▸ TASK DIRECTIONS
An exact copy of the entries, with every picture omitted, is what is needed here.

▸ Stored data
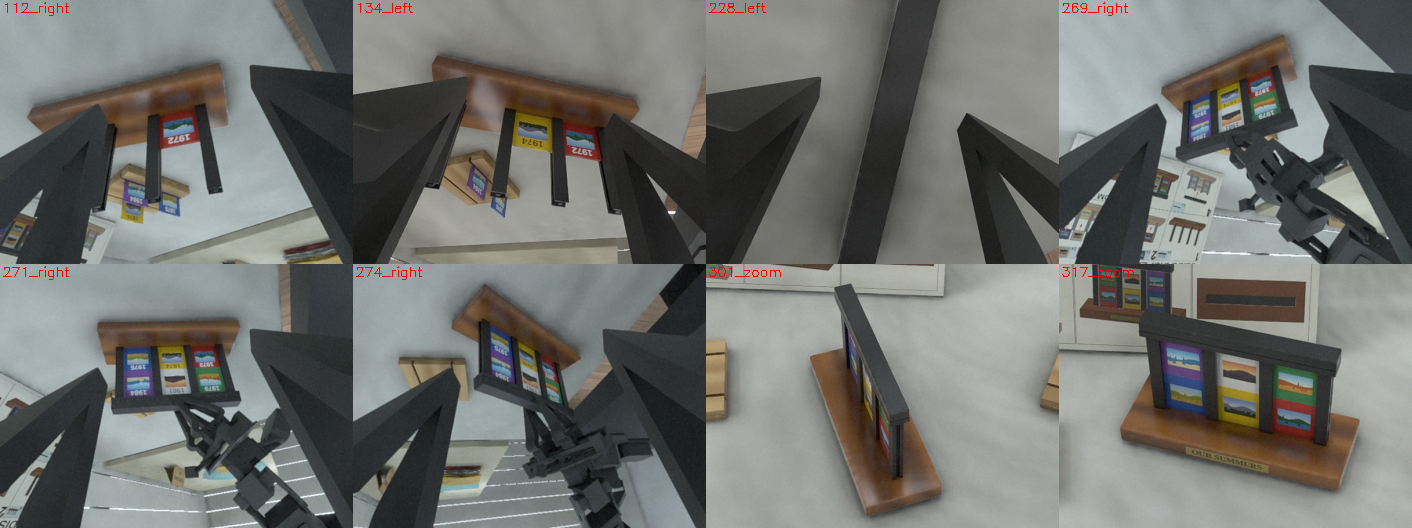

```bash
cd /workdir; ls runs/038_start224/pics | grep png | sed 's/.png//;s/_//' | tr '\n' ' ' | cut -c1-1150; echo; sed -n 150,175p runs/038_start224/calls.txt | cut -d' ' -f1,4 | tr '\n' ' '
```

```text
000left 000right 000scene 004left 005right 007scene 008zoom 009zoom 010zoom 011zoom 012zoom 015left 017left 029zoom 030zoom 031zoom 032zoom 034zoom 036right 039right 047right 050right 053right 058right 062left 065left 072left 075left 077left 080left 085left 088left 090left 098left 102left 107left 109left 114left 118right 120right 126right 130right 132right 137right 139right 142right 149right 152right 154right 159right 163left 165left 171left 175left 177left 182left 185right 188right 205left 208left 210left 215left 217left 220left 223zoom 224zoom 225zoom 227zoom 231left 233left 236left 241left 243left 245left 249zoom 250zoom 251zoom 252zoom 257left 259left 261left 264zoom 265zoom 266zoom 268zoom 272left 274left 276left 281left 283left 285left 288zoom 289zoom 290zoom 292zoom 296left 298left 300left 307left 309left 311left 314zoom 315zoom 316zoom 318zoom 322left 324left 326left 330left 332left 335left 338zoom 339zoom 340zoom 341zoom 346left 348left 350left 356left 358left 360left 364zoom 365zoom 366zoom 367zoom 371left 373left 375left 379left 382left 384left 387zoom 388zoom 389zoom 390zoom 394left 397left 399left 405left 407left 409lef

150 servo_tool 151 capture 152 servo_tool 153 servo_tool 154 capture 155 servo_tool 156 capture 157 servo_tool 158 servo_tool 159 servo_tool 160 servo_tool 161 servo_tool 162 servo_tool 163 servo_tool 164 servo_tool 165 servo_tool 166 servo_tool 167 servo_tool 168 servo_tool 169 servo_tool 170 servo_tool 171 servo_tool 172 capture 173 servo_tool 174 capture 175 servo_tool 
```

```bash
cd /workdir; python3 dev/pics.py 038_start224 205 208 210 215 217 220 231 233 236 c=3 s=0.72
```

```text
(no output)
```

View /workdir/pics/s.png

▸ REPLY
```bash
cd /workdir; ls runs/038_start224/pics | grep png | sed 's/.png//;s/_//' | tr '\n' ' ' | cut -c1-1150; echo; sed -n 150,175p runs/038_start224/calls.txt | cut -d' ' -f1,4 | tr '\n' ' '
```

```text
000left 000right 000scene 004left 005right 007scene 008zoom 009zoom 010zoom 011zoom 012zoom 015left 017left 029zoom 030zoom 031zoom 032zoom 034zoom 036right 039right 047right 050right 053right 058right 062left 065left 072left 075left 077left 080left 085left 088left 090left 098left 102left 107left 109left 114left 118right 120right 126right 130right 132right 137right 139right 142right 149right 152right 154right 159right 163left 165left 171left 175left 177left 182left 185right 188right 205left 208left 210left 215left 217left 220left 223zoom 224zoom 225zoom 227zoom 231left 233left 236left 241left 243left 245left 249zoom 250zoom 251zoom 252zoom 257left 259left 261left 264zoom 265zoom 266zoom 268zoom 272left 274left 276left 281left 283left 285left 288zoom 289zoom 290zoom 292zoom 296left 298left 300left 307left 309left 311left 314zoom 315zoom 316zoom 318zoom 322left 324left 326left 330left 332left 335left 338zoom 339zoom 340zoom 341zoom 346left 348left 350left 356left 358left 360left 364zoom 365zoom 366zoom 367zoom 371left 373left 375left 379left 382left 384left 387zoom 388zoom 389zoom 390zoom 394left 397left 399left 405left 407left 409lef

150 servo_tool 151 capture 152 servo_tool 153 servo_tool 154 capture 155 servo_tool 156 capture 157 servo_tool 158 servo_tool 159 servo_tool 160 servo_tool 161 servo_tool 162 servo_tool 163 servo_tool 164 servo_tool 165 servo_tool 166 servo_tool 167 servo_tool 168 servo_tool 169 servo_tool 170 servo_tool 171 servo_tool 172 capture 173 servo_tool 174 capture 175 servo_tool 
```

```bash
cd /workdir; python3 dev/pics.py 038_start224 205 208 210 215 217 220 231 233 236 c=3 s=0.72
```

```text
(no output)
```

View /workdir/pics/s.png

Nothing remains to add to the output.